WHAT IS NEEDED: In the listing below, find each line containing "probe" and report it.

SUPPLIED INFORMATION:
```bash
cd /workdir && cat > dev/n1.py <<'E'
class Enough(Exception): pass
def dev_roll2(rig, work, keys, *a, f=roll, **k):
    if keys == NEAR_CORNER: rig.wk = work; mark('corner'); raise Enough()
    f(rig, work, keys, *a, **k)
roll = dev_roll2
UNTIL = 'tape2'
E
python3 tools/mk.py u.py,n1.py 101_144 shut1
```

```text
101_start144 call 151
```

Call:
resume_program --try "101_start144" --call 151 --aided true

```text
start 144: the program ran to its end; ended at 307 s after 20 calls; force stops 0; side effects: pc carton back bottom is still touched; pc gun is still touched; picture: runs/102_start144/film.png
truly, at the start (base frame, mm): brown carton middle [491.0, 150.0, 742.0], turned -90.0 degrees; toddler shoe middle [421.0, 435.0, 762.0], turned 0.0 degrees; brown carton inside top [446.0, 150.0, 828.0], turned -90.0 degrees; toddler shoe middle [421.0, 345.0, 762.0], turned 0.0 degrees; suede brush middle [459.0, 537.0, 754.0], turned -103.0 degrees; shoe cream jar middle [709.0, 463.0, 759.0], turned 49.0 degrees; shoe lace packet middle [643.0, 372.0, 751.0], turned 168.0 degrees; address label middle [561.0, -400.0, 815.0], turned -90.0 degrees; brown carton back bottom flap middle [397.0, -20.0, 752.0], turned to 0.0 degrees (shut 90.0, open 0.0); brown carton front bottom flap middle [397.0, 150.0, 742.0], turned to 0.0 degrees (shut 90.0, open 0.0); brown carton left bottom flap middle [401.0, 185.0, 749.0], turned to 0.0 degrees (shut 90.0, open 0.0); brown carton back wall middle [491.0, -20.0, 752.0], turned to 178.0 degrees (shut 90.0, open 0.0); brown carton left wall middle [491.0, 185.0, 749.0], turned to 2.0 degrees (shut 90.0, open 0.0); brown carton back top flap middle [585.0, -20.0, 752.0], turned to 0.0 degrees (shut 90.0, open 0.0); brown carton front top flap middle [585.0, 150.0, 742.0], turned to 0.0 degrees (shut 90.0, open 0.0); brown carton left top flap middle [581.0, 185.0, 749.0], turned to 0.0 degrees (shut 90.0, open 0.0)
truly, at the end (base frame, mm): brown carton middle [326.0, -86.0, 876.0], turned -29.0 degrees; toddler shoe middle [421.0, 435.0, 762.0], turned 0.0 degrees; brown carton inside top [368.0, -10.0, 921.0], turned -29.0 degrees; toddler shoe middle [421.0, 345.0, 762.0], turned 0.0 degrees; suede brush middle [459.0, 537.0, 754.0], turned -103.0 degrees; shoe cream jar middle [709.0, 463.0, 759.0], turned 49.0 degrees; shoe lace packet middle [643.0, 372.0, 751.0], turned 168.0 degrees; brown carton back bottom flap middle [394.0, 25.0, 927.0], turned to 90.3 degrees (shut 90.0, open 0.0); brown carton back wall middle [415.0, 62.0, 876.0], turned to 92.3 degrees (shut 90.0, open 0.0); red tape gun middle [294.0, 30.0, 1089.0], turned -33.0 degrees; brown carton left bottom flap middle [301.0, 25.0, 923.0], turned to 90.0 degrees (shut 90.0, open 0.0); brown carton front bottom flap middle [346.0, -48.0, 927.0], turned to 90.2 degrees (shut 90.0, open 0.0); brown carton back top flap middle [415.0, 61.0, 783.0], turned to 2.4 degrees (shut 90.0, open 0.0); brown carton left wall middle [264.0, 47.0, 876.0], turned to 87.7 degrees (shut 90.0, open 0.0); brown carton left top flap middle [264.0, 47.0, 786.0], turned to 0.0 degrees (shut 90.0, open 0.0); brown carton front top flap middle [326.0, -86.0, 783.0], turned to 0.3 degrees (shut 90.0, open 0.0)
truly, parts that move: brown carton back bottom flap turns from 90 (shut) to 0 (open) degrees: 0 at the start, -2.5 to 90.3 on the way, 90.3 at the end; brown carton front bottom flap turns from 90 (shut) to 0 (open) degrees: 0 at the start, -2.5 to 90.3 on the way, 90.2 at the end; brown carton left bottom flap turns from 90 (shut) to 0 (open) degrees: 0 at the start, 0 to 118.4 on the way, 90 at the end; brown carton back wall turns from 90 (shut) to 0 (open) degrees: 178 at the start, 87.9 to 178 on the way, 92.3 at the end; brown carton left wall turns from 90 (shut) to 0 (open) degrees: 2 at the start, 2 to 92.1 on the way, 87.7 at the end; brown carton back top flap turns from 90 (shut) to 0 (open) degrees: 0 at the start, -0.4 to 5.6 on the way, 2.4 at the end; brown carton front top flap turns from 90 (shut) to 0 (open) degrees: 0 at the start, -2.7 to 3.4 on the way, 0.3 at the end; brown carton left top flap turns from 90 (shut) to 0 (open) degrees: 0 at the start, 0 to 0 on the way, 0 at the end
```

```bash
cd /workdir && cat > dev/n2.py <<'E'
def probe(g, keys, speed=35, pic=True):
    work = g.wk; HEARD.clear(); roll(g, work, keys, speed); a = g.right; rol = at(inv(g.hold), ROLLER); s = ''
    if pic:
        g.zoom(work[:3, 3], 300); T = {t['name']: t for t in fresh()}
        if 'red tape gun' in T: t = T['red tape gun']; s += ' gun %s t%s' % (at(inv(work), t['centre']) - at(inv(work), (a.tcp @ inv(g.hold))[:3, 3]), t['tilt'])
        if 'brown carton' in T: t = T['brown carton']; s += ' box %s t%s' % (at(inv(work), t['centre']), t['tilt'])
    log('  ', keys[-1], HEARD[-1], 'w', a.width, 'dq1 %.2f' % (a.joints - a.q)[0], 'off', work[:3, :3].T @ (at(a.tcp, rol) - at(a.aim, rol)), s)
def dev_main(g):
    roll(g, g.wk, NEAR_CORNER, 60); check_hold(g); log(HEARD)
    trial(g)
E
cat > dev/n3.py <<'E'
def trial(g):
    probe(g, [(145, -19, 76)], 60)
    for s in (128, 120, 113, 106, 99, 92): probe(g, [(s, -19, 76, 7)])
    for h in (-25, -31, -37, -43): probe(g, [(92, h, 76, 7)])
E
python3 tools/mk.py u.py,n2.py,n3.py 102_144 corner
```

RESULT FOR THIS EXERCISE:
def probe(g, keys, speed=35, pic=True):
    probe(g, [(145, -19, 76)], 60)
    for s in (128, 120, 113, 106, 99, 92): probe(g, [(s, -19, 76, 7)])
    for h in (-25, -31, -37, -43): probe(g, [(92, h, 76, 7)])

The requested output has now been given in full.